Le 21 janvier 2000 - 1323 mots

Paul Gottlieb, ancien président d’American Heritage Publishing Co. et fondateur de la filiale de Thames & Hudson aux États-Unis, a débuté sa carrière chez Harry N. Abrams Inc. en 1980. Aujourd’hui président-directeur général d’une maison rachetée par Hervé de la Martinière, il évoque l’évolution du monde de l’édition et son orientation actuelle, face aux nouveaux médias et à l’Internet.

NEW YORK - Quand, en 1949, Harry N. Abrams fonde sa maison d’édition de livres d’art à New York, le domaine est dominé par les Européens, tels Skira et Reynal. Elle est aujourd’hui le premier éditeur américain de livres illustrés, avec 1 400 titres et 40 millions de dollars de chiffre d’affaires annuel. Environ 200 nouveaux titres sont édités chaque année – des livres d’art pour la moitié, depuis la monographie introductive jusqu’aux catalogues raisonnés (Cézanne, Schiele, Balthus). Parmi les premiers livres d’art édités par Abrams, figurent les monographies de Cézanne et Van Gogh par Meyer Shapiro, et d’autres sur Barnett Newman, Robert Motherwell ou Morris Louis. Depuis, ont été publiés John Rewald, Robert Rosenblum ou Horst Janson, dont l’Histoire de l’art, devenue un classique, s’est vendue à plus de 4 millions d’exemplaires.

En 1966, Harry Abrams vend sa maison d’édition à Times Mirror, prend sa retraite onze ans plus tard et meurt en 1979. L’année suivante, Paul Gottlieb prend la relève. Entre 1987 et 1994, il signe des contrats avec quatre grands musées new-yorkais – le Metropolitan, le MoMA, le Guggenheim et  le Whitney – pour la distribution de leurs catalogues d’exposition, mais la maison collabore aussi avec nombre d’institutions américaines et étrangères. En 1997, Times Mirror vend Abrams au groupe français La Martinière, basé à Paris et présidé par Hervé de la Martinière.

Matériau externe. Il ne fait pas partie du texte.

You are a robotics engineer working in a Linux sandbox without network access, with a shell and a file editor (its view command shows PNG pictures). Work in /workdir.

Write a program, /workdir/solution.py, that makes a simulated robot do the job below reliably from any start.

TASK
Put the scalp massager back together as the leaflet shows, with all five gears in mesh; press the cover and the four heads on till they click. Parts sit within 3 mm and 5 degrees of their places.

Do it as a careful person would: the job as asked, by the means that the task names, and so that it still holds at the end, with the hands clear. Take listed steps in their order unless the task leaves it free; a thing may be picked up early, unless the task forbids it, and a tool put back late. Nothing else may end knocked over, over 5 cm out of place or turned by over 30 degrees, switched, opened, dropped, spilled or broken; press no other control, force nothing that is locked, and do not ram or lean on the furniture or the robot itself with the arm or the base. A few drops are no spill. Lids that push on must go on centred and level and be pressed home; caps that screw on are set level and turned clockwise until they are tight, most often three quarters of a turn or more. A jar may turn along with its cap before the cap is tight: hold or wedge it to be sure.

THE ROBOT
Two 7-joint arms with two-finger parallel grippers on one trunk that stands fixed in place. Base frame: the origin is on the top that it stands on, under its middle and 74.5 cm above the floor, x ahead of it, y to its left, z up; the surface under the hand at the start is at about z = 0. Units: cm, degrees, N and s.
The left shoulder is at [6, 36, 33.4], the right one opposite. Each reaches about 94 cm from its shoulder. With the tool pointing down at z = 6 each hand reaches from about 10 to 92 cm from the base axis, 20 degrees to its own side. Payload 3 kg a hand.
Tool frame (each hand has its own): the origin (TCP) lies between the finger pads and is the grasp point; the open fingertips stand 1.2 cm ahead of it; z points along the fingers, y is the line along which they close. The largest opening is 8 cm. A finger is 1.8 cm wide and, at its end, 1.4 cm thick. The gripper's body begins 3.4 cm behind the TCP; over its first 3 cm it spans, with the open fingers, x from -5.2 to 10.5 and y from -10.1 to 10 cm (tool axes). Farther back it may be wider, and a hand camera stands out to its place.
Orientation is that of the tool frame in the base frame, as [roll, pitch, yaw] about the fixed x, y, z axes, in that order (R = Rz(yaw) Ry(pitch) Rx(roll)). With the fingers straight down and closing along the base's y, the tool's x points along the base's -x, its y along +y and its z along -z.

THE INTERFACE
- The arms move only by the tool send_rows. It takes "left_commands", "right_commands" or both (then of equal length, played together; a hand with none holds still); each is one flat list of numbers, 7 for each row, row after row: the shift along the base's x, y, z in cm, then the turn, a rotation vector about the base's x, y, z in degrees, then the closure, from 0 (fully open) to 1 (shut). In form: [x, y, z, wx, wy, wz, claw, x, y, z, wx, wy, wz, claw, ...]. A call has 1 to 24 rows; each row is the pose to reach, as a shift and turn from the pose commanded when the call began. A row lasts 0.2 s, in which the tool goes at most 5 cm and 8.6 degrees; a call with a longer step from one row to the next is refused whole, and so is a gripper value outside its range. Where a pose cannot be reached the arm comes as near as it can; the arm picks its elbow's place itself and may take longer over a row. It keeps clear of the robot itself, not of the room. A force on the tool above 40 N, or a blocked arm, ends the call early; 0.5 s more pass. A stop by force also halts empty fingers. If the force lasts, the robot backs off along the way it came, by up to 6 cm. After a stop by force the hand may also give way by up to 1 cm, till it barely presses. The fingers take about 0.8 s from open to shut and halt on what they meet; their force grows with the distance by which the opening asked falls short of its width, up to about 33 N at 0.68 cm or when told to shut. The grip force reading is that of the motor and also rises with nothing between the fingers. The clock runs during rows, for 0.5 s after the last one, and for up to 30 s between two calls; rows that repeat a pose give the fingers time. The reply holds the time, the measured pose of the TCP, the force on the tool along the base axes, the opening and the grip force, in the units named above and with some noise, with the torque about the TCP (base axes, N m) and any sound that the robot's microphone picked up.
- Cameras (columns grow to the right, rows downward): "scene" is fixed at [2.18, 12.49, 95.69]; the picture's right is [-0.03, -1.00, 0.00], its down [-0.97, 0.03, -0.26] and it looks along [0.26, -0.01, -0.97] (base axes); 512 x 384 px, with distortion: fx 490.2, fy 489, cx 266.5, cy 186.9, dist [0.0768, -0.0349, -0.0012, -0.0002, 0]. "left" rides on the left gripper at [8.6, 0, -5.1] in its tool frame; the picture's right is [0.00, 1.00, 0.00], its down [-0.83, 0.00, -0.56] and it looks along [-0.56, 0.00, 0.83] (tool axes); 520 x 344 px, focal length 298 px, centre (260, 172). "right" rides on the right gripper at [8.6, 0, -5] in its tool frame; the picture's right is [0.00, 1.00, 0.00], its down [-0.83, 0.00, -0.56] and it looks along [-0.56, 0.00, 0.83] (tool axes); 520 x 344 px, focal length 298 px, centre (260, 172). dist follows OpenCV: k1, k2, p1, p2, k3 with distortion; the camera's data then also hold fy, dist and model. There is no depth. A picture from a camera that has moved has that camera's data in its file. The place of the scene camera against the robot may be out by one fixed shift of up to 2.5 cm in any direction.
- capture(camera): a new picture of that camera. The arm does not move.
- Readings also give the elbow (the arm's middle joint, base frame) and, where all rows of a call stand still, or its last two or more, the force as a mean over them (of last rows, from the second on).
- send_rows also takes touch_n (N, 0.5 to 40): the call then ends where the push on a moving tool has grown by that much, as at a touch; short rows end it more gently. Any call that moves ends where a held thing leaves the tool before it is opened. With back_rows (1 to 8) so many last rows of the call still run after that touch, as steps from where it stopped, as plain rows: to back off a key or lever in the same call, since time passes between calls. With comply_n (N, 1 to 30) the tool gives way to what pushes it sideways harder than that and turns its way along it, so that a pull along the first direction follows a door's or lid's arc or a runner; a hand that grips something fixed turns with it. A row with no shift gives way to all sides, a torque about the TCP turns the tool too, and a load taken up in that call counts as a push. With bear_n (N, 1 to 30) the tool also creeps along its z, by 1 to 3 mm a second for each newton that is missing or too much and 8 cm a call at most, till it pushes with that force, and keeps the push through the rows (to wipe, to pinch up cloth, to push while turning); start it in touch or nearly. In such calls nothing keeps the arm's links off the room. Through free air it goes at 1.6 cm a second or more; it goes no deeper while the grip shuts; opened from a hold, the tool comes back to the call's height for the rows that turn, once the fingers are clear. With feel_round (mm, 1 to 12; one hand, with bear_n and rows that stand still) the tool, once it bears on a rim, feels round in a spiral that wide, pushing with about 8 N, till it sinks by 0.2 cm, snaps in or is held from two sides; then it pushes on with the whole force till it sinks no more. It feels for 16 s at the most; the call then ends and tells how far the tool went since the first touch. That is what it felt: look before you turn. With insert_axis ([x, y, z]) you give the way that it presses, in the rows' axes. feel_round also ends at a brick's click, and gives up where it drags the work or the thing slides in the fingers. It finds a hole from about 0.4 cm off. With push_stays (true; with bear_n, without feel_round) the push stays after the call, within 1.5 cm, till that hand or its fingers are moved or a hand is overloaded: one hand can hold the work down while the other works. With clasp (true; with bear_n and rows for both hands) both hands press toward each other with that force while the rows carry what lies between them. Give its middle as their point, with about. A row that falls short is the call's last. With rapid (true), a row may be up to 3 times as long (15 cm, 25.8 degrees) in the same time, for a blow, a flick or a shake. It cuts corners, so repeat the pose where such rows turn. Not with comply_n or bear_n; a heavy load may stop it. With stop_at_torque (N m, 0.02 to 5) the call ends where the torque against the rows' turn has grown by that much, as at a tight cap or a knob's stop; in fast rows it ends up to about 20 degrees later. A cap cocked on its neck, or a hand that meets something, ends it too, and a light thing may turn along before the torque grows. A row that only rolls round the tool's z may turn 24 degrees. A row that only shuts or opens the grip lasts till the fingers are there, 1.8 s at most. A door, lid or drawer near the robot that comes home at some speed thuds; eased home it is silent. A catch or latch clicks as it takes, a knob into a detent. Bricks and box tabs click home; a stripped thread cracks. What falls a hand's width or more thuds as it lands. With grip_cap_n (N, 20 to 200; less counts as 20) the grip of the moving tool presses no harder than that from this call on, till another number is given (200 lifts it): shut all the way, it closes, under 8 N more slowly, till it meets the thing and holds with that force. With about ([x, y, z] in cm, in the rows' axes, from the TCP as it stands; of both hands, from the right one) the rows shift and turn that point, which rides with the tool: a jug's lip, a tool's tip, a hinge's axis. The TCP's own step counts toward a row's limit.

Paul Gottlieb, en quoi l’édition du livre d’art a-t-elle changé au cours des cinquante dernières années ?
Dans les années cinquante, ce métier était fait d’affaires familiales, d’entreprises de taille modeste dont les dirigeants publiaient des livres sur des sujets qui les intéressaient personnellement. Aujourd’hui, il n’en existe presque plus, elles sont toutes gérées par des spécialistes du management. L’édition était considérée comme une profession, ou comme un art. On n’accordait qu’un intérêt secondaire à l’aspect financier, et la maison n’était pas dirigée en fonction des actionnaires et des investisseurs. Ce n’est plus le cas : les moyennes et grandes maisons du secteur, comme Harpers, Viking et Knopf, sont de vraies entreprises. L’intérêt du public pour l’art s’est grandement développé, mais comme le secteur de l’édition est désormais plus soucieux de faire des bénéfices, le nombre de publications d’art a diminué. C’est un secteur très risqué, avec des investissements lourds.
La plupart des livres – fiction ou essais – coûtent relativement peu cher à publier, sauf lorsqu’il s’agit de best-sellers dont les auteurs demandent des avances considérables. En revanche, chaque livre d’art exige un énorme investissement. Mettre sous presse un album bien illustré coûte au minimum 100 000 à 250 000 dollars. Et le nombre d’exemplaires vendu est assez faible. Les grosses maisons d’édition évitent donc cette catégorie. Par contre, les éditions universitaires – Yale, Princeton, l’Université de Californie ou celle de Washington – sont devenues très dynamiques dans le domaine des publications artistiques et nous font concurrence.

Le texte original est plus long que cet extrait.